13 September 2012

Tristan da Cunha - No Place Like Home

"... to travel hopefully is a better thing than to arrive." — Robert Louis Stevenson
from Virginibus Puerisque (1881)

Val recently asked her friends what Island they would most like to visit.
For me that would be Tristan da Cunha, the most remote inhabited island in the world.
(I was thrilled when I discovered that it was one of the islands mentioned
in my copy of Atlas of Remote Islands.) 
Letter from Shackleton-Rowett Expedition 1922 posted from Tristan da Cunha

In 1989, I watched a TRAVELS episode about John Hemingway's journey to the island
on a Mail packet boat. Ever since then I've been enthralled by the place.
The population is 275. It's a scant seven miles across.
There is no airstrip so you can only arrive by boat.
The nearest inhabited land mass is 1500 miles away.
The boat he travelled on made the trip once a year.  (That's ONCE a year.)
 Since then, more ships do travel there, although the schedule is still infrequent.
(Approximately nine times a year from St. Helena or Cape Town.)

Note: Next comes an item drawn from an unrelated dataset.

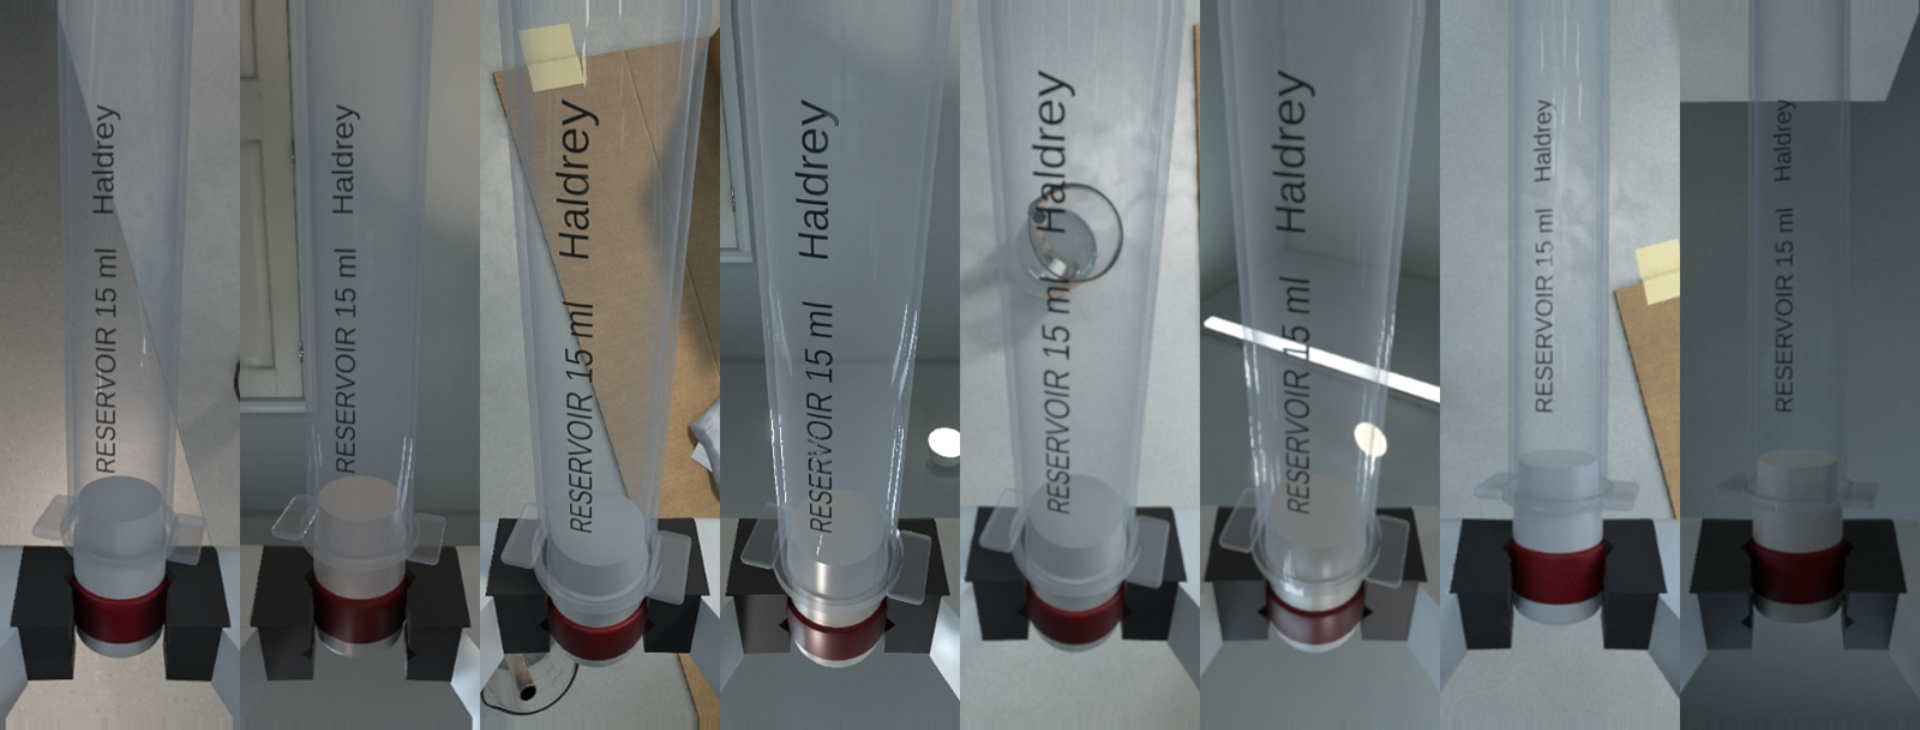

Tristan da Cunha (Google Earth)
For much of his adult life my grandfather lived on an island that was barely five square miles, with a population of 80.  His son was a sea captain for nearly 50 years, gone from his family for three months at a time and plying each of the earth's waterways and seas. My own home has a shoreline that runs for 400 miles, in and out of bays, sounds, inlets, and coves. We tend to be people who seem to love—no, need—to stare for long hours into the face of the ocean, listening to the gulls cry, enjoying the scent of salt air. Eccentric loners, unafraid of solitude. And so rather than fearing the lack of society and the sameness of shore, sand and sea, Tristan da Cunha intrigues and seduces me.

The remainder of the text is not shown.